[I am inserting here some of my comments in a letter to a colleague who was writing a dissertation that had a chapter on Kleist's Herrmennsschlacht:]

Richard Samuel's paper "Kleists 'Hermannsschlacht' und der Freiherr vom Stein" first appeared in Jahrbuch der Schillergesellschaft V, 1961, and is reprinted in HvK,
ed. Mueller-Seidel, Wege der Forschung CXLVII, Wissenschaftliche Buchgesellschaft, Darmstadt 1967.
It is as convincing a case based on circumstantial evidence as can be expected from a serious and meticulous scholar like Samuel and links Kleist's drama and Hermann's
politics and strategy to the contemporary plans of Stein, Scharnhorst and Gneisenau to get rid of Napoleon.

Even if you disagree that the constellations in the drama mirror that of Prussia and other German states in 1808, it is undeniable that the piece advocates a war of national
liberation. This is not chauvinism or Hurra-Patriotismus on the part of Kleist but an insistence on the right to national self-determination. Kant and Edmund Burke are
his staunchest allies here. So are Goethe's Iphigenie and Egmont, Schiller's Jungfrau and Tell.

And Kleist's  hysterical hatred of Napoleon was in large measure caused by Napoleon's betrayal of the French Revolution culminating in his coronation as Emperor "by
the grace of God" rather than by the "grace of butchers and tailors" (in Friedrich Wilhelm IV 1848 phrase). That deep disappointment was shared by many, with
Beethoven's reaction the most famous. See your own Christa Wolf quotation from Kein Ort, Nirgends.

National self-determination, however, leaves no room for colonialism or imperialism (this was Ho Chi Minh's most eloquent political argument, remember?). And this is
why you can stress both in you essay, nationalism/patriotism and what you call cosmopolitanism (what I would call anti-colonialism). You need not chose between them,
in fact your argument will be stronger if you see the link between them.
Having liberated Germany in his war of national liberation against a colonial power, Hermann will now declare war on colonialism and imperialism. The destruction of
"Raubnest Rom" is Hermann's metaphor for an anti-colonial assault on the colonial superpower Rome and it echoes Scipio's phrase, repeated ad nauseam: ceterum
censeo carthaginem esse delendam.

Carthage and Rome are not just towns, they are symbols of hostile or competing cultures. To destroy a culture you must destroy their symbols and shrines. Holy Oaks
and other sacred monuments, the Buddha statue in Afganistan, Sodom and Gomorrha in the Old Testament, Babylon and Jericho, Troy, Carthage and Rome, Stalingrad
and Berlin, Vucovar and Sarajewo, the Pentagon and the World Trade Center ...
The Anglo-Saxon monk Wynfrith, later known as St. Boniface (673-745) is said to have destroyed, in  his christian missionary zeal, a sacred oak in East-Westphalia
near Geismar/Fritzlar (cf. the OT, Kings and Chronicles in particular, for accounts of a campaign against the monuments and priests of Baal). Unfortunately for him his
reputation preceded him; when he tried to work his magic in Northern Germany a bunch of enraged Frisians clubbed him to death and created a martyr.
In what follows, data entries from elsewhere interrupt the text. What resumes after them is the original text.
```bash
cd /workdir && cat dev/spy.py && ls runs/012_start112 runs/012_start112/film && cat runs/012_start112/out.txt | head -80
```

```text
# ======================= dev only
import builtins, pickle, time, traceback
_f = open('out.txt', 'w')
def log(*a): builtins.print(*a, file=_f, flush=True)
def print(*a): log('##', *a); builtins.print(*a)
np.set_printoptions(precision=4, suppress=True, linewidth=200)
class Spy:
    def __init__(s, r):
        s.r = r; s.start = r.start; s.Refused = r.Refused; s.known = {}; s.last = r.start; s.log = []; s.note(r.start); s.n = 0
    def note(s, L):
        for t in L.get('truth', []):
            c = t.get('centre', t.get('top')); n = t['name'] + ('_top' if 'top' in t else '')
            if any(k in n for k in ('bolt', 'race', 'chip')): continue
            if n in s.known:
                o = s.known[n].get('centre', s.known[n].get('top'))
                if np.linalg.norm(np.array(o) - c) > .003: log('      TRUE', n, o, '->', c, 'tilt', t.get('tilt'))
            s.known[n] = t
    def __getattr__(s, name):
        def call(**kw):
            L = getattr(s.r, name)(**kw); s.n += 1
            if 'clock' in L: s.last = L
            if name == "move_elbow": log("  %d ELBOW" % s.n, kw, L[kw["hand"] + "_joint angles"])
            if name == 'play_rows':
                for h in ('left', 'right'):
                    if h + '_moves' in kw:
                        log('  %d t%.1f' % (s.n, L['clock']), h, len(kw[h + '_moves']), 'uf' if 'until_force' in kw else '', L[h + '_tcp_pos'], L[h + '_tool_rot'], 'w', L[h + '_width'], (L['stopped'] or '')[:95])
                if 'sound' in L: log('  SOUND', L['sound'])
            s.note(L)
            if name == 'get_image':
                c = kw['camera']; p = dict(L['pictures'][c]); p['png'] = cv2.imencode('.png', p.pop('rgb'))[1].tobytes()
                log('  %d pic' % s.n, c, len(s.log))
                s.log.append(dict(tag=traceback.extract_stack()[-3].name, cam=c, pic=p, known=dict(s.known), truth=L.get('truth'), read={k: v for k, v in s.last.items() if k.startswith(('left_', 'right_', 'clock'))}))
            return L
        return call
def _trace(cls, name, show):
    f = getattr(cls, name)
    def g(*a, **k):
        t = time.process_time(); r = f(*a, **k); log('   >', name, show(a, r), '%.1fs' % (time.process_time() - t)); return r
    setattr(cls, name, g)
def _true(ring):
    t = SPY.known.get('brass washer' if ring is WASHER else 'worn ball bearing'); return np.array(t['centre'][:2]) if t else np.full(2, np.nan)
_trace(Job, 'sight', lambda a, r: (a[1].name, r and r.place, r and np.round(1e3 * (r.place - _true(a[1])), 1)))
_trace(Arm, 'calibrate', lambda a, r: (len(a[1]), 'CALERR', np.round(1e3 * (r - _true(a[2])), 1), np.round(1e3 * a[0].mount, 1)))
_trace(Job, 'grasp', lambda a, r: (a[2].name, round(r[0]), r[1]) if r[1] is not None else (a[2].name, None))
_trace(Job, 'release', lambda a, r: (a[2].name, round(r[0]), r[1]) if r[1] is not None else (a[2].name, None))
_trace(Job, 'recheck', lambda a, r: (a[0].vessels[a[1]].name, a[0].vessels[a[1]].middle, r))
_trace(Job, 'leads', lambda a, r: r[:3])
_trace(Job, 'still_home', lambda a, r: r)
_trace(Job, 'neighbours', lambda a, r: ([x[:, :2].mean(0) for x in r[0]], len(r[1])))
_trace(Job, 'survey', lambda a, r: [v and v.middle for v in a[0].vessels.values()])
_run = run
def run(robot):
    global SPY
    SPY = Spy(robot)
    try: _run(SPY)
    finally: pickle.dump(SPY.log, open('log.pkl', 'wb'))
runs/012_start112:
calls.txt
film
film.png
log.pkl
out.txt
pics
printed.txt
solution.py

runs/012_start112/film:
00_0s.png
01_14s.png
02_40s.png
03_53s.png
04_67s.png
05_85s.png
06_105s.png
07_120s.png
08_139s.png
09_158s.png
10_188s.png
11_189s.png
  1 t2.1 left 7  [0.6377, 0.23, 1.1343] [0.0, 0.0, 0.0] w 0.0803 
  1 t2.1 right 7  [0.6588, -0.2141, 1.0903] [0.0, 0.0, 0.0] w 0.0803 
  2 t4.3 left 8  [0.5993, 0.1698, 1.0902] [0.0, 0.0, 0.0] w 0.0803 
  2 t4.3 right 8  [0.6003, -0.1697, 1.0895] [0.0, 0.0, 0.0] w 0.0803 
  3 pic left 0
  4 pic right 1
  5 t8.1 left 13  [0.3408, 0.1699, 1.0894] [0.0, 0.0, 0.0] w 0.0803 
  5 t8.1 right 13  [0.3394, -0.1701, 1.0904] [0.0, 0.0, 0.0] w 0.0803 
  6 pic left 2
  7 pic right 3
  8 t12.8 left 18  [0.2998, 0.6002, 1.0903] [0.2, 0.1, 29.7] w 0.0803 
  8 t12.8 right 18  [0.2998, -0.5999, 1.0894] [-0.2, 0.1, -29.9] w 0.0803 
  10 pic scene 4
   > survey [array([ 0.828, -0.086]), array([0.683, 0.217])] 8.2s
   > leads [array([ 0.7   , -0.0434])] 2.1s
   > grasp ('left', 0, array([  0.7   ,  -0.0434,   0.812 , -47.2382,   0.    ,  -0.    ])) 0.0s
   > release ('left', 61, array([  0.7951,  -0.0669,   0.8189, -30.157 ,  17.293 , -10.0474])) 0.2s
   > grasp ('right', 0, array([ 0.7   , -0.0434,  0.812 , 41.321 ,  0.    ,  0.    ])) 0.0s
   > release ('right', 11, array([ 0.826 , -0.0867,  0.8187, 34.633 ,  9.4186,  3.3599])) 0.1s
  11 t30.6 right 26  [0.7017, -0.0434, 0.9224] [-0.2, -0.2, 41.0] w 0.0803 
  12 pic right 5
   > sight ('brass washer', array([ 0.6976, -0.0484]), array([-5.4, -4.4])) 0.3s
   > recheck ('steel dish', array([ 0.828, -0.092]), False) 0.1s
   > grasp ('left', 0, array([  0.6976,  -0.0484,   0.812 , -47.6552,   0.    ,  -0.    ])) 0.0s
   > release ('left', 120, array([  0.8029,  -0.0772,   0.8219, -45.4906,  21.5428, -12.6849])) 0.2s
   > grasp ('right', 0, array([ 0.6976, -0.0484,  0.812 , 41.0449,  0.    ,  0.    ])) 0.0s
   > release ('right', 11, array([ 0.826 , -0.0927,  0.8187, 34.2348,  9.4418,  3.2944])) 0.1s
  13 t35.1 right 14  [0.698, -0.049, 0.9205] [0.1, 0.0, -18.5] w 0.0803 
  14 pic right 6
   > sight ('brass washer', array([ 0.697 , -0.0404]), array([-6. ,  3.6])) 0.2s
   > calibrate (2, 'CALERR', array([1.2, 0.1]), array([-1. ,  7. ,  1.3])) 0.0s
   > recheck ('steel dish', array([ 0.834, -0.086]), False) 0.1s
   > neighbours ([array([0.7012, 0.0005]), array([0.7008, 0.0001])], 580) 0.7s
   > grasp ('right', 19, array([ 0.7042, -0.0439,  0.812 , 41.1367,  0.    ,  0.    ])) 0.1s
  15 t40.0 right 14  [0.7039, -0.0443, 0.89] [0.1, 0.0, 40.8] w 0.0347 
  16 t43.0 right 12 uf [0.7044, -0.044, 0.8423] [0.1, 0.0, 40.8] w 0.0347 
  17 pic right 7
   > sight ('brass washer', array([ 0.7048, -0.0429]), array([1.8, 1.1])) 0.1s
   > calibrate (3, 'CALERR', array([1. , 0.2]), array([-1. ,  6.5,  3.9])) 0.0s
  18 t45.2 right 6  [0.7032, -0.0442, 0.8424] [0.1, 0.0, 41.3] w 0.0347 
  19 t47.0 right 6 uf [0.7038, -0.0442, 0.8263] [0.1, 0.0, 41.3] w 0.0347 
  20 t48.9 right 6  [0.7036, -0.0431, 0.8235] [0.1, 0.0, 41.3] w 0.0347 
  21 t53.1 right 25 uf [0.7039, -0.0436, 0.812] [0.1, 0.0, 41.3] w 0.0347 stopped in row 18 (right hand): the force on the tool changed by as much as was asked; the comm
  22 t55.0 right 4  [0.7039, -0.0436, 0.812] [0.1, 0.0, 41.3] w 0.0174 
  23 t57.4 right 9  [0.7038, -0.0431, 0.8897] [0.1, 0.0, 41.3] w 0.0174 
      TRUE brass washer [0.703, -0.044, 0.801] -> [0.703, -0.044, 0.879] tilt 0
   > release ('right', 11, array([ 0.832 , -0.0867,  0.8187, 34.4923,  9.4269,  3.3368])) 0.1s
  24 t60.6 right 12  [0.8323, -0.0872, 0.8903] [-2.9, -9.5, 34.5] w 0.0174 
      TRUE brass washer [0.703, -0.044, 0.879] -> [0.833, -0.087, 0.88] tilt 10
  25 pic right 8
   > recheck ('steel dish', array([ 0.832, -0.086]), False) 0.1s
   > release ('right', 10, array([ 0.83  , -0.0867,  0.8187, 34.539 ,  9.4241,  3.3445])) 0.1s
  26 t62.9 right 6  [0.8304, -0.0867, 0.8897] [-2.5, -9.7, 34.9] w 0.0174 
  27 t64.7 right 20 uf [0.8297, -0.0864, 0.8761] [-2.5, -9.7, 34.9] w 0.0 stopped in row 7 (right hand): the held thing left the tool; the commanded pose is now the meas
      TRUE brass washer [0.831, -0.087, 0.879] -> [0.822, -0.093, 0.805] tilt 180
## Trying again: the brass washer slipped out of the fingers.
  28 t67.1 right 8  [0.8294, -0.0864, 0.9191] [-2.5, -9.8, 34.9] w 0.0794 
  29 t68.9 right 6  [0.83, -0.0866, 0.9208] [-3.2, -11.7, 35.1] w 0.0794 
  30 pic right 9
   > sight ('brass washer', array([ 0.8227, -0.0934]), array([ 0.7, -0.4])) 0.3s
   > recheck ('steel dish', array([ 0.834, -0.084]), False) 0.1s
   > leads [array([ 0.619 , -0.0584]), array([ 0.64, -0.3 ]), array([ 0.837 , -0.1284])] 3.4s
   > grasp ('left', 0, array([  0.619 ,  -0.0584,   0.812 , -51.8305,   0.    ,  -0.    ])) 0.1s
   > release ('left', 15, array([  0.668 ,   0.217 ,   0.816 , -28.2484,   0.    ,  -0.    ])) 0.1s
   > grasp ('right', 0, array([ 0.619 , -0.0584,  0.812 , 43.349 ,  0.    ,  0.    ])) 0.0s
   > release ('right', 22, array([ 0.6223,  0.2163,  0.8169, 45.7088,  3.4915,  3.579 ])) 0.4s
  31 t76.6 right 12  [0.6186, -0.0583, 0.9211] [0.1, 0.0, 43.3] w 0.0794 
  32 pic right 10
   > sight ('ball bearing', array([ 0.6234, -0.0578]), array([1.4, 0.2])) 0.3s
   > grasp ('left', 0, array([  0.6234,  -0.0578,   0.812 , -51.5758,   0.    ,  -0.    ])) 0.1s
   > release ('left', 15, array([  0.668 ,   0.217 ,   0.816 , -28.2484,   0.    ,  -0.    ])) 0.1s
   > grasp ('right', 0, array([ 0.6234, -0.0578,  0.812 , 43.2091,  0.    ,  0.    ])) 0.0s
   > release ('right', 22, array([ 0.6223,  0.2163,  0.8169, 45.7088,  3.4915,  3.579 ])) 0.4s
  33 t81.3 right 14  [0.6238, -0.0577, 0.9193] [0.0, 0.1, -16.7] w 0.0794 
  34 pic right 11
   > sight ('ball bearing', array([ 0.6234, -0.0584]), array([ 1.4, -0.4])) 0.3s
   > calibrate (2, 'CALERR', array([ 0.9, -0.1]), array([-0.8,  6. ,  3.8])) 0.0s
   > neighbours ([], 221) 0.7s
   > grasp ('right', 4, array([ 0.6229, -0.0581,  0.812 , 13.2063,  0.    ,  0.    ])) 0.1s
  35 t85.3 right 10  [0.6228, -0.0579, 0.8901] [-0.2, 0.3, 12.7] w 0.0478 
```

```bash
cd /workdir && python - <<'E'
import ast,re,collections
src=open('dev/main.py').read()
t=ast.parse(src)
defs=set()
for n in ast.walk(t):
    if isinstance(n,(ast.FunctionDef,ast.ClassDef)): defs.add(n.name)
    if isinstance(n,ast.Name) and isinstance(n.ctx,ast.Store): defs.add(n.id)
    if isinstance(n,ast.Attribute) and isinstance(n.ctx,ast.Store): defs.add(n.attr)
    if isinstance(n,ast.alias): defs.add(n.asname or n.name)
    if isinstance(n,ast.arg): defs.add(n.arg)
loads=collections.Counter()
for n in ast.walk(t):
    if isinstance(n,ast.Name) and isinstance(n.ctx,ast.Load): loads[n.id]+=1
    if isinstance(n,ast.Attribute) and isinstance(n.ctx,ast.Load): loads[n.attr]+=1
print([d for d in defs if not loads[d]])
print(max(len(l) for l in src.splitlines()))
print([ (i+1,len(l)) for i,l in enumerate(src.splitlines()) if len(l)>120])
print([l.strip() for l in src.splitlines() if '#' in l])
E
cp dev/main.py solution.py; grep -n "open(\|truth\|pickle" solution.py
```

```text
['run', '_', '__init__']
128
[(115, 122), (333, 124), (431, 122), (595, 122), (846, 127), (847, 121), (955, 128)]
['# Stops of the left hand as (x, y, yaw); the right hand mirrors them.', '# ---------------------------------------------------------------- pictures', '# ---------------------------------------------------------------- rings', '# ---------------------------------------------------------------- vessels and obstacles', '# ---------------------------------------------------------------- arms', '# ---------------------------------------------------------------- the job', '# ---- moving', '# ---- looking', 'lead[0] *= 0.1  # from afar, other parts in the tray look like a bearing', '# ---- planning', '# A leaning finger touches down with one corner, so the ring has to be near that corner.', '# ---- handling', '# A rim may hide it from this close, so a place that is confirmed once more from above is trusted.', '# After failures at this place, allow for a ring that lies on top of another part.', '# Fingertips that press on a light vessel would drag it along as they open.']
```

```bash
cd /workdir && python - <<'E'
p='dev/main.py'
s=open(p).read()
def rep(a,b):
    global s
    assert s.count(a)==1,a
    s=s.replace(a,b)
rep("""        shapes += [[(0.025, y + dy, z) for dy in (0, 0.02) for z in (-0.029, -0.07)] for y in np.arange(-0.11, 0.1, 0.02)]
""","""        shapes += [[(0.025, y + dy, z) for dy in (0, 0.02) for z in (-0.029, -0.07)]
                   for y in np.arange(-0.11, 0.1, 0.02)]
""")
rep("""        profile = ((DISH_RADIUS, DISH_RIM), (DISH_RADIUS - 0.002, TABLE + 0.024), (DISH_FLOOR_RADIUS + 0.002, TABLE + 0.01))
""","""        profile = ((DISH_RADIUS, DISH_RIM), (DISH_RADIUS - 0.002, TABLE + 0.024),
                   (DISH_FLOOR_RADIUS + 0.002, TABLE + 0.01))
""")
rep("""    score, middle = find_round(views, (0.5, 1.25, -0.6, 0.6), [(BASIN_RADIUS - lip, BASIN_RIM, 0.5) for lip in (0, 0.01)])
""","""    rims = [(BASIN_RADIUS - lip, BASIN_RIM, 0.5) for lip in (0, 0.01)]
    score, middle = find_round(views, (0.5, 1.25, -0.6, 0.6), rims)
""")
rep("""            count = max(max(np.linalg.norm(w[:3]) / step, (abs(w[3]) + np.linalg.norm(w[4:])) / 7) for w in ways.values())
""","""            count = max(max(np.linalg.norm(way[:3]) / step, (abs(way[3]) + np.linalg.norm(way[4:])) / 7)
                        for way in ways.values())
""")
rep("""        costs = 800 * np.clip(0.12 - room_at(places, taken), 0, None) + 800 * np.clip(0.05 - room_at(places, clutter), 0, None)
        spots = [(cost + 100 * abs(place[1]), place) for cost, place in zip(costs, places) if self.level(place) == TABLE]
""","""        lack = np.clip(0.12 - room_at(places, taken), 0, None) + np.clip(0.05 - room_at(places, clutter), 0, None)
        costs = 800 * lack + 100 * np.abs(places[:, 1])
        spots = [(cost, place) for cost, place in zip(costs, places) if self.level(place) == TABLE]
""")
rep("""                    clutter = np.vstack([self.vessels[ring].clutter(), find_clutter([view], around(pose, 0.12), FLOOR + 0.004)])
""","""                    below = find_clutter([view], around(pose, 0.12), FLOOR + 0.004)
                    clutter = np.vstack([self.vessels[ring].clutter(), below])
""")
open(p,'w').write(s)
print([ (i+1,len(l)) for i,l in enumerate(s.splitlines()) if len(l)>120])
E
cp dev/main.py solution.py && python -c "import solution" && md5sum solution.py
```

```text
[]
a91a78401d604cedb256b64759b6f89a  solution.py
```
Incidentally, in Tolstoy's War and Peace the roles of national liberator and farsighted statesman are given to two vastly different people, the general Kutuzof and the
Tsar Alexander.

"The war of 1812, besides accomplishing the national object[ive] so dear to every Russian heart, was destined to have another significance still -- a European one. The
movements of the nations from west to east were to be followed by a movement fro east to west, and for this new war a new actor was needed, who had other qualities
and views from those of Kutuzof, and was moved by other impulses.
Alexander the First was as necessary to ... establish the boundaries of the [European] nations as Kutuzof had been for the salvation ond glory of Russia.
Kutuzof had no notion of the meaning of Europe, the balance of power, Napoleon. He could not understand this. For the representative of the Russian people, after the
enemy had been annihilated, Russia saved and established on the highest pinnacle of glory -- for him, a Russian, as a Russian, there as nothing left to do. For the
representative of the national war there was nothing left except death."
(Tolstoy, War and Peace, The John C Winston Co,1949, p. 686).

Paradoxically (?), Kleist is not at all on the side of the former slaves of Haiti, freed by the French Revolution in 1793 and made French citizens, who get rid of their
French masters in 1803. See his Verlobung in Santo Domingo. He is, as always, on the side of the victims, the whites in this case. An attempted reconciliation between
the races based on love, gratitude, respect, and a whole complex array of other emotions, fails. Please keep this in mind when reading the excerpts from James Fenimore
Cooper.
Kleist, incidentally, does not even mention the original population of Hispaniola, there are no Indians in this story or his Earthquake in Chili.